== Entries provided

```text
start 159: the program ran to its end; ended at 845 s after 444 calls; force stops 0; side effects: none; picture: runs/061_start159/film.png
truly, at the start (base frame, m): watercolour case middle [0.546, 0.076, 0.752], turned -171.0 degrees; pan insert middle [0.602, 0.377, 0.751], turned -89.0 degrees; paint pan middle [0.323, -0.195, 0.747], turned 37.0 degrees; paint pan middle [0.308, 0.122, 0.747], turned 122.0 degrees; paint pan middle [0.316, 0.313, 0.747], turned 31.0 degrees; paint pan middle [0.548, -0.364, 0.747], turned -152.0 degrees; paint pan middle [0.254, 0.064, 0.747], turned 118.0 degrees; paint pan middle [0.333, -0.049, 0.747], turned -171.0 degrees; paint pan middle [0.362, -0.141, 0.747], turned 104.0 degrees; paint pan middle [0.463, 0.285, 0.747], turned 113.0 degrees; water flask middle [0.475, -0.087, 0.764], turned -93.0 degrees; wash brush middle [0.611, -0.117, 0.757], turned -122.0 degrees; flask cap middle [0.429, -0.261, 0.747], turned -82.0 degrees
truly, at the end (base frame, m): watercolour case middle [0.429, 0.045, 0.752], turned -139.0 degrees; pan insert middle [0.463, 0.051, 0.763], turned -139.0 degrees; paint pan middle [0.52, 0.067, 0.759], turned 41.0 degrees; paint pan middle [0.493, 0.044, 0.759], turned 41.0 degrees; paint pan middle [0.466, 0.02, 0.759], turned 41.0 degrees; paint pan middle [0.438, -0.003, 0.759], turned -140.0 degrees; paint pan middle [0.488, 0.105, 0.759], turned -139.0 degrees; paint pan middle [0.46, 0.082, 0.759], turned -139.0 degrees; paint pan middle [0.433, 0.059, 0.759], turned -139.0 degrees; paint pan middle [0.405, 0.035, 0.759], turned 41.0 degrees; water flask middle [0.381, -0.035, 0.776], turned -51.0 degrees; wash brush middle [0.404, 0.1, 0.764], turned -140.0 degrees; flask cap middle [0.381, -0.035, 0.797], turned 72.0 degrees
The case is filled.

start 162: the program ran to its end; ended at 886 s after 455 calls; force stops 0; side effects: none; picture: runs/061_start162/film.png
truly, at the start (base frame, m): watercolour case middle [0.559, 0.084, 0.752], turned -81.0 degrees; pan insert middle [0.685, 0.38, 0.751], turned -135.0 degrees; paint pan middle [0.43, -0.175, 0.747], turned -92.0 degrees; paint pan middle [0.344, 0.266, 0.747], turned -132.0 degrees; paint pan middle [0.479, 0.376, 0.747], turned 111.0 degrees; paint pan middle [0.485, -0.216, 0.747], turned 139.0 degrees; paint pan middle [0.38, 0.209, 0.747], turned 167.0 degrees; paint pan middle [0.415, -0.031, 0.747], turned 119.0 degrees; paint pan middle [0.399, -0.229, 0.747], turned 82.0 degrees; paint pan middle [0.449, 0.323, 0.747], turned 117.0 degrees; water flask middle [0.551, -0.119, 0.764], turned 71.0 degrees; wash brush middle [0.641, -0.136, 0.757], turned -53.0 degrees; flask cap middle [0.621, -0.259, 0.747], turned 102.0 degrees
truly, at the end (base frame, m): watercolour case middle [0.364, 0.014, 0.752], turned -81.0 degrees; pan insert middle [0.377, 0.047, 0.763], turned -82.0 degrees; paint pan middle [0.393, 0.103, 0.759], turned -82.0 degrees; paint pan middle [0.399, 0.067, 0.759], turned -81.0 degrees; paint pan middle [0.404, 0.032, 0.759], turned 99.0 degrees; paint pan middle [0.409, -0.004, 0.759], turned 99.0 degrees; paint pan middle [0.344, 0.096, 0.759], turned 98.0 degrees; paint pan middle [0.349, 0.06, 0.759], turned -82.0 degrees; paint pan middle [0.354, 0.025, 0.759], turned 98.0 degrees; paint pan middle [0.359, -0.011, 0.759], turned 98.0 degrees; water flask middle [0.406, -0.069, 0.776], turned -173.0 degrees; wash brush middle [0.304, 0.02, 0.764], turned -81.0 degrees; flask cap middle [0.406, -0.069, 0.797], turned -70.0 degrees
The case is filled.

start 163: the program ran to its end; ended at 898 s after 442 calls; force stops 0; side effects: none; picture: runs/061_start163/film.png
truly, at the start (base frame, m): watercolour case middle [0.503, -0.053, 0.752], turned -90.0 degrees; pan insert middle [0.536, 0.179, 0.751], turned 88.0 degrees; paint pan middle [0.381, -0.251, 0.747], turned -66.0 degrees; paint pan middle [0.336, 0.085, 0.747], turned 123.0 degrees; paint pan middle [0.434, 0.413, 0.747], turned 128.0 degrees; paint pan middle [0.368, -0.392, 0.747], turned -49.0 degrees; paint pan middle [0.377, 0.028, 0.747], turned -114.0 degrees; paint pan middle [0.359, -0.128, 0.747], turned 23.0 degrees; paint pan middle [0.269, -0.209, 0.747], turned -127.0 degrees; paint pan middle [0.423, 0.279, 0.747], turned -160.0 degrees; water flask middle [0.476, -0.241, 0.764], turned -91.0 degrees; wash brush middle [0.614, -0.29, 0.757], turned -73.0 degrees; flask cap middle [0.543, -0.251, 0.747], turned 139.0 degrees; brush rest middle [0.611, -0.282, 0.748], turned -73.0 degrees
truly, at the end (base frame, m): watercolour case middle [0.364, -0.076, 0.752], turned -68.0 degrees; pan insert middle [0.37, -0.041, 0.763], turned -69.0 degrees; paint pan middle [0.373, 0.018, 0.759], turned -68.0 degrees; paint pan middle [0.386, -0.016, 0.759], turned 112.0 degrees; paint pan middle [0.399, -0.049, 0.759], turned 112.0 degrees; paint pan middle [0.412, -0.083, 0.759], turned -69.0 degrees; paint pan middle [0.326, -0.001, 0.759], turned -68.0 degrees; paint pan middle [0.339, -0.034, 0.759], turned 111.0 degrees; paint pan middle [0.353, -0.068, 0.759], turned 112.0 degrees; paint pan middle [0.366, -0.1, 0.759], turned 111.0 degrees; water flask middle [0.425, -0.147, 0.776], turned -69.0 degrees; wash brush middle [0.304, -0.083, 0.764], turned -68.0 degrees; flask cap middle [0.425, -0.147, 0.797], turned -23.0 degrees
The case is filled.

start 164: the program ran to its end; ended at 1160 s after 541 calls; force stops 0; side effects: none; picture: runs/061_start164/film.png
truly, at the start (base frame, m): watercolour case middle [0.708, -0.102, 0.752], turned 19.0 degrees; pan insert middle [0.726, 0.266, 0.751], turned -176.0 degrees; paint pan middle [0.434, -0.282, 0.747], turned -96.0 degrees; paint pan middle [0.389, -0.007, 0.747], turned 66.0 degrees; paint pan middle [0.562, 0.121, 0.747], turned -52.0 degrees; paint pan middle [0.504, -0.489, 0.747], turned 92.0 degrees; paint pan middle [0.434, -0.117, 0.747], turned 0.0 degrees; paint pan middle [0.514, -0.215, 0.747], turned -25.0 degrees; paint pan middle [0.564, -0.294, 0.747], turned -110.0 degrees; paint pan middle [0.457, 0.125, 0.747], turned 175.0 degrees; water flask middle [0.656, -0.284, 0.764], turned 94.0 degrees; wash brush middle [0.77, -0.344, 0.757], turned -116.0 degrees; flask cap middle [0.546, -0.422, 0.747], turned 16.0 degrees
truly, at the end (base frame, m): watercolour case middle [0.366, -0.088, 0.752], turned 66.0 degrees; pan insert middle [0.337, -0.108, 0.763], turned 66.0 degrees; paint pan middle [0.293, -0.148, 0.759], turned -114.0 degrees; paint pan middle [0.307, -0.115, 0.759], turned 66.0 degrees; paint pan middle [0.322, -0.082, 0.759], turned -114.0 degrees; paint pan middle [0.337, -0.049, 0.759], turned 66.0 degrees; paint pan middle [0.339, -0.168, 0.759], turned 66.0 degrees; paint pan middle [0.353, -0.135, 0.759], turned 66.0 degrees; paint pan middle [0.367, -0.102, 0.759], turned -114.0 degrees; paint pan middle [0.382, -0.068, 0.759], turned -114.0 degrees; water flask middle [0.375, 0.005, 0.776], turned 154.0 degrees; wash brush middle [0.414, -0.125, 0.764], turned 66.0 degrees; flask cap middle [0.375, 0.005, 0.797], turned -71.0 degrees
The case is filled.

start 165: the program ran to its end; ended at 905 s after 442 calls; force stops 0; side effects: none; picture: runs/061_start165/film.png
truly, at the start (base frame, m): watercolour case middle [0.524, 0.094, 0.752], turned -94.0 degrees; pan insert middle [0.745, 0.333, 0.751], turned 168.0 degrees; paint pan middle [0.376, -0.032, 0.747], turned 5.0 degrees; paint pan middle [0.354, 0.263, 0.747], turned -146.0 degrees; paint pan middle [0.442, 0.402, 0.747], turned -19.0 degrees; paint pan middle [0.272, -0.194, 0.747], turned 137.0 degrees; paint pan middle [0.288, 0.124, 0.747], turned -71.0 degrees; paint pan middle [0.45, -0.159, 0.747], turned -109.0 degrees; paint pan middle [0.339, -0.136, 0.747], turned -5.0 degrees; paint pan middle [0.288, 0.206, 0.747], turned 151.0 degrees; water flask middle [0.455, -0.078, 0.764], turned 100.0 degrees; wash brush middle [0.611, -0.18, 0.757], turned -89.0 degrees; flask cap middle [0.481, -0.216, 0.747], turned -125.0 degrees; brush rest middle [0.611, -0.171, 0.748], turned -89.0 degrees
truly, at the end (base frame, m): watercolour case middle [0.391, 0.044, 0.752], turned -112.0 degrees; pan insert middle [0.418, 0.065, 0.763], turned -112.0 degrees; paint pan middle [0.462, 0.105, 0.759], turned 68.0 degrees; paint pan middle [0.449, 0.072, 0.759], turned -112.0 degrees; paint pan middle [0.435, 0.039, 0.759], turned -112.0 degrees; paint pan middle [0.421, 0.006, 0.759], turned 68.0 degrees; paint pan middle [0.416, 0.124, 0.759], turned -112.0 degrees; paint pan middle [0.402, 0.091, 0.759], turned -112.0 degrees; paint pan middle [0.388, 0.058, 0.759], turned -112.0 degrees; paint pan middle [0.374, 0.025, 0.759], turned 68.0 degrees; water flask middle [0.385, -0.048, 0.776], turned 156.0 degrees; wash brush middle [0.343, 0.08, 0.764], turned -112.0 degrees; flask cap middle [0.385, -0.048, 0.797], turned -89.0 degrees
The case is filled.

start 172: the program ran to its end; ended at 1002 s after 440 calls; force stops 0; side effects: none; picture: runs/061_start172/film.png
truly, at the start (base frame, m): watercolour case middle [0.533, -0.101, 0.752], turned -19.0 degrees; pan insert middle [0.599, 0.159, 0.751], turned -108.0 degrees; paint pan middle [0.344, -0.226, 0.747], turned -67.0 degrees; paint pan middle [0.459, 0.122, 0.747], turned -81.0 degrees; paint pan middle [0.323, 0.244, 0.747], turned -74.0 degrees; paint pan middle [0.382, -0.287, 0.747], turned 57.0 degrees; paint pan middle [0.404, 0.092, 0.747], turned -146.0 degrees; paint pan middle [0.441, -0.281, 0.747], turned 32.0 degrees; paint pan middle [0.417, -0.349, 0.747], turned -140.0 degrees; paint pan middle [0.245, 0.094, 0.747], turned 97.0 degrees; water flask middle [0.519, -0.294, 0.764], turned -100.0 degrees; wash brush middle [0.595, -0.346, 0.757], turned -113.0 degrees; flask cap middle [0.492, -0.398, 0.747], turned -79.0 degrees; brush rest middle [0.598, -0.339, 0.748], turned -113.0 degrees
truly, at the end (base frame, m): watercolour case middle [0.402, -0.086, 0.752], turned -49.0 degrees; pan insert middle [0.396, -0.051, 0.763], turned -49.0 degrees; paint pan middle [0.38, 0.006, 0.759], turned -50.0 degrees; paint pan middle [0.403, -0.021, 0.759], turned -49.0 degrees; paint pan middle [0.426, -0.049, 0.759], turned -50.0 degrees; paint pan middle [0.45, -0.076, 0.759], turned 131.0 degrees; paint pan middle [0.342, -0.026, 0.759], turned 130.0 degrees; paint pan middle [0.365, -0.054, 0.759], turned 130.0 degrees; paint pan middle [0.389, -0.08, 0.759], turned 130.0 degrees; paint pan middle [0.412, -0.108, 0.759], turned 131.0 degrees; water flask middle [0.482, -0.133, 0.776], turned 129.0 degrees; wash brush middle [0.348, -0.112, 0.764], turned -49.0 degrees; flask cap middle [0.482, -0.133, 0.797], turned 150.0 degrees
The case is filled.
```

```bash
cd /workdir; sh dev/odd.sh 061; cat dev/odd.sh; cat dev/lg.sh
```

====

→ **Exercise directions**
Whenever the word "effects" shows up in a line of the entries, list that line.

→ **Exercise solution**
start 159: the program ran to its end; ended at 845 s after 444 calls; force stops 0; side effects: none; picture: runs/061_start159/film.png
start 162: the program ran to its end; ended at 886 s after 455 calls; force stops 0; side effects: none; picture: runs/061_start162/film.png
start 163: the program ran to its end; ended at 898 s after 442 calls; force stops 0; side effects: none; picture: runs/061_start163/film.png
start 164: the program ran to its end; ended at 1160 s after 541 calls; force stops 0; side effects: none; picture: runs/061_start164/film.png
start 165: the program ran to its end; ended at 905 s after 442 calls; force stops 0; side effects: none; picture: runs/061_start165/film.png
start 172: the program ran to its end; ended at 1002 s after 440 calls; force stops 0; side effects: none; picture: runs/061_start172/film.png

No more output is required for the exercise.